The coming weeks will be a bonanza for actuarial firms, helping stakeholders on all sides of the pharmaceutical distribution chain better understand the complicated and highly interactive ramifications of the proposed overhaul of a pricing methodology that has become ingrained. Out-of-pocket expenses, particularly for those with high costs, will certainly decline. But premiums are expected to increase because the retrospective rebates were used to keep them stable. Projections may be highly uncertain and very dependent on what behavioral changes are assumed to result from a substantially changed incentive structure.

Add this proposed overhaul to the raft of significant proposals the Trump administration has released to tie Medicare Part B drugs to a foreign price index and provide plans with more tools to limit patient access and gain more leverage on manufacturers in Part D.

Complicating matters further are the intense politics of the issue, with the Trump administration fighting Democrats for getting credit for reducing drug costs, because many believe this issue will largely determine the critical senior vote in the 2020 election.
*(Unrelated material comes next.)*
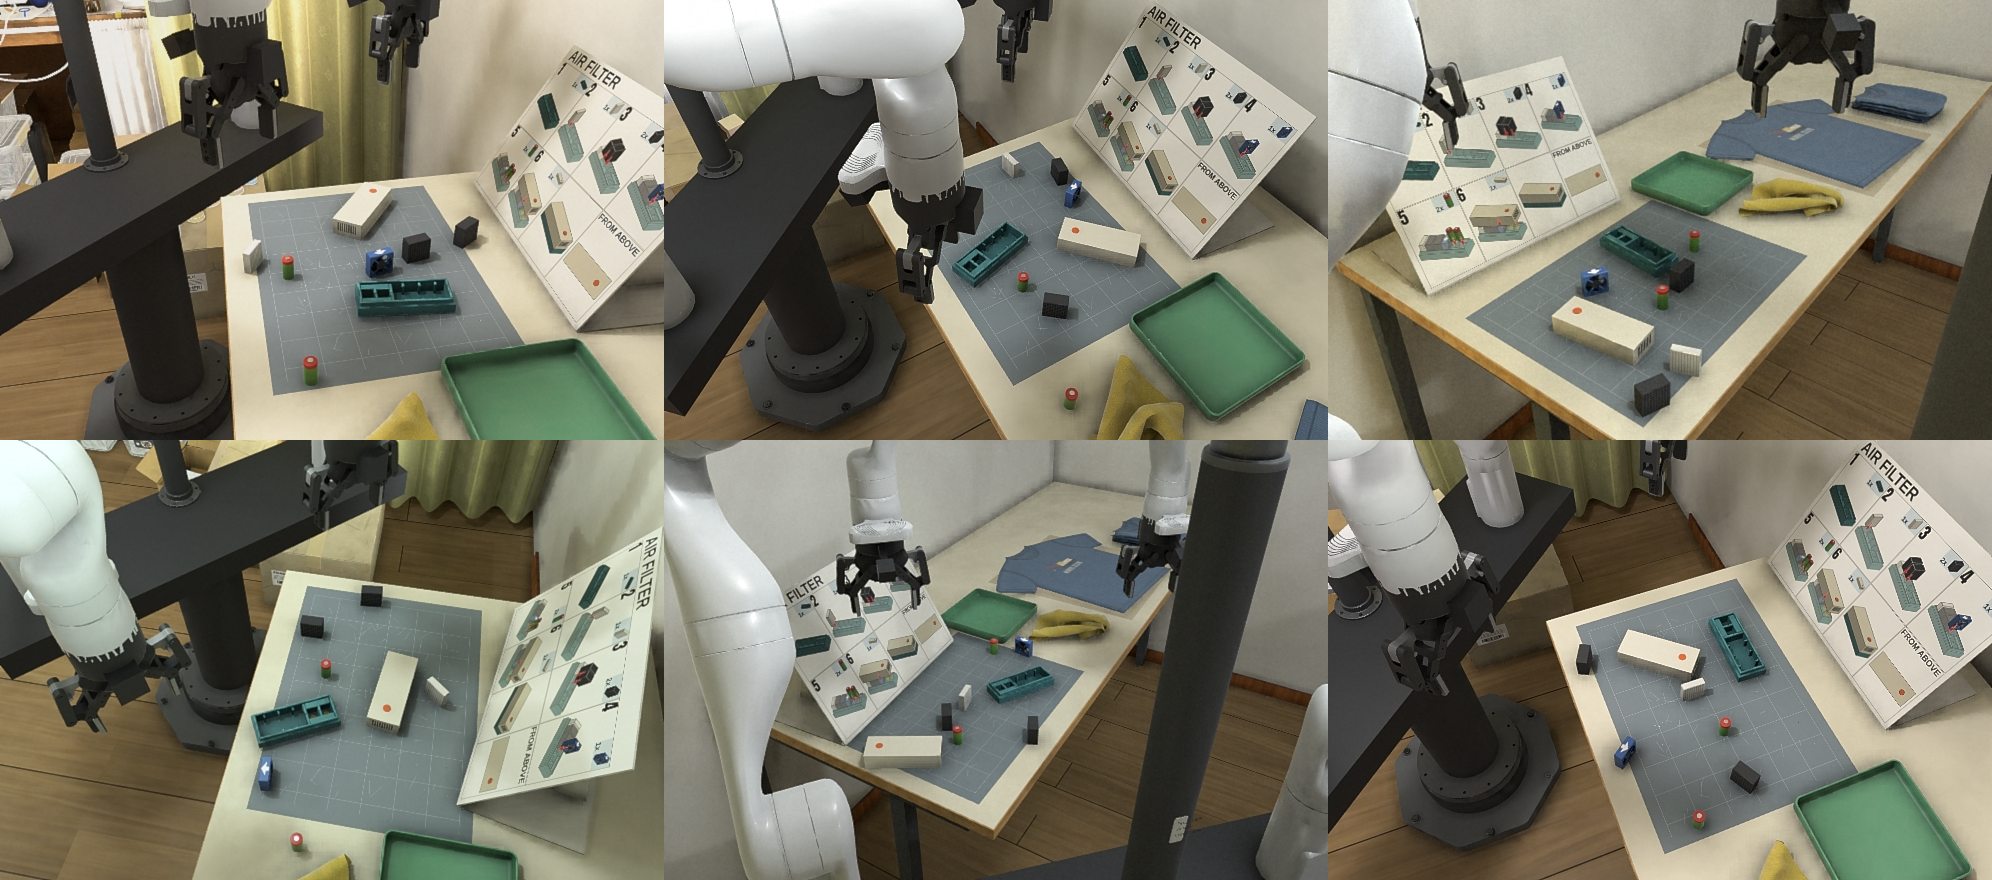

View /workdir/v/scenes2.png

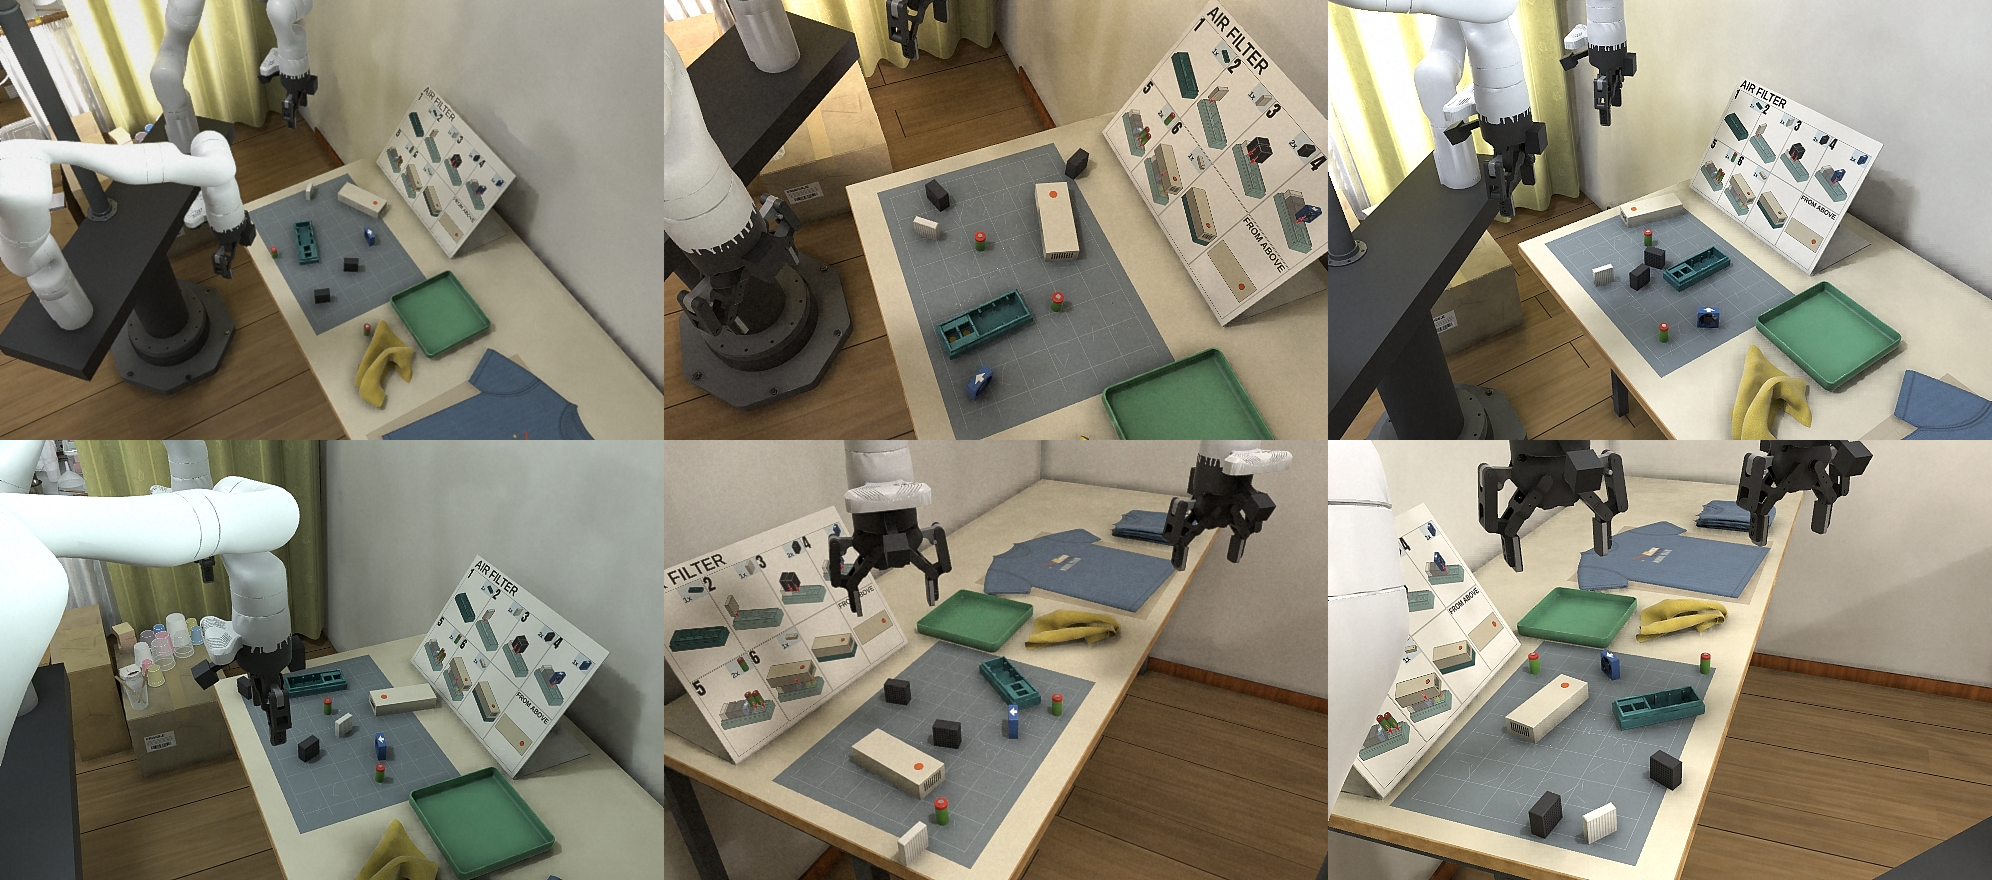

John McManus is president and founder of The McManus Group, a consulting firm specializing in strategic policy and political counsel and advocacy for healthcare clients with issues before Congress and the administration. Prior to founding his firm, McManus served Chairman Bill Thomas as the staff director of the Ways and Means Health Subcommittee, where he led the policy development, negotiations, and drafting of the Medicare Prescription Drug, Improvement and Modernization Act of 2003. Before working for Chairman Thomas, McManus worked for Eli Lilly & Company as a senior associate and for the Maryland House of Delegates as a research analyst. He earned his Master of Public Policy from Duke University and Bachelor of Arts from Washington and Lee University.